ConocoPhillips has federal lands in New Mexico and some in the Bakken Shale.
"But even an outright ban on fracking on federal lands, which nobody is talking about anymore, wouldn't affect the first 10 years of our plan, because we could put all of our rigs to work on non-federal acreage," Fox said.
In addition, the ongoing coronavirus pandemic has caused oil demand to plummet. Going forward, demand should remain depressed, but supply should also be lower, particularly in the US, he said.
In December 2019, the US was producing 8.2 million b/d of oil from tight and unconventional reservoirs, out of total oil production that approached 13 million b/d, Fox noted.
By the end of this year, tight/unconventional oil will be roughly 6.6 million, a 20% drop, he said.

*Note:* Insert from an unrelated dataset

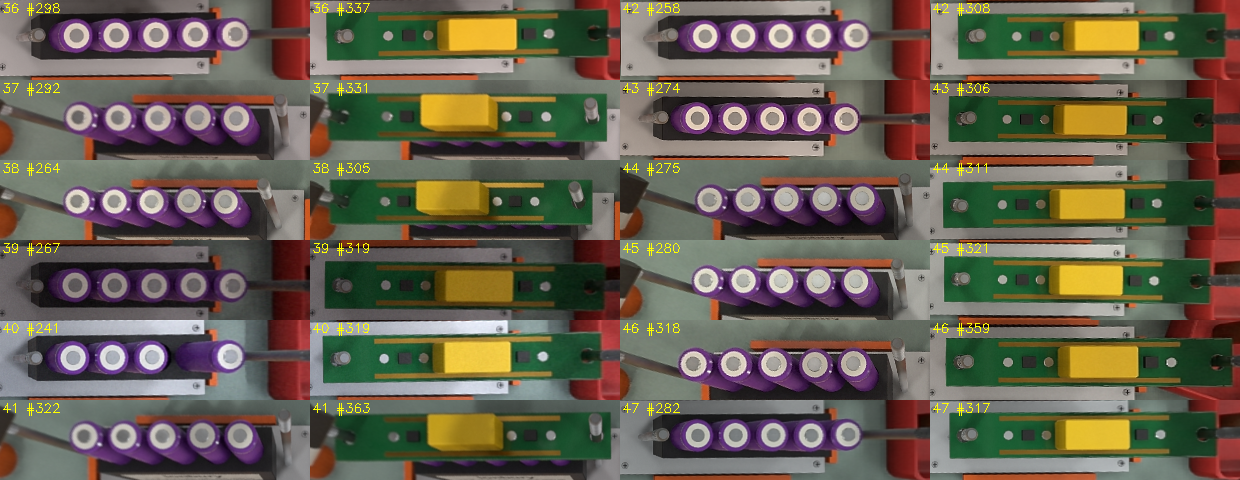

But "there's a lot more drop to come, we think," Fox said. "That 20% is at the flatter end, and the underlying decline is more like 40% and it's still out there."
The question, he said, is how supply can rise at a time of fiscal austerity by US oil companies which slashed their 2020 capital budgets by an average of 40%-50% this year.
Moreover, a relatively flat rig count is expected for the rest of this year and into first-half 2021 following a nearly 70% drop in the active domestic rigs from March to July.
Prices for WTI crude have been in the low $40s/b for the last couple of months, but strip prices for the next two years are only in the mid-$40s/b, said Fox.
"Even reinvesting 100% of cash flow from operations, it's very difficult to visualize how we sustain 6.6 million b/d from tight oil," he said.
"Pre-[coronavirus] we were on a trajectory of an average 10.7 million-11 million of tight oil by 2022," he added. "There's a huge gap from what was anticipated and what's likely to show up now."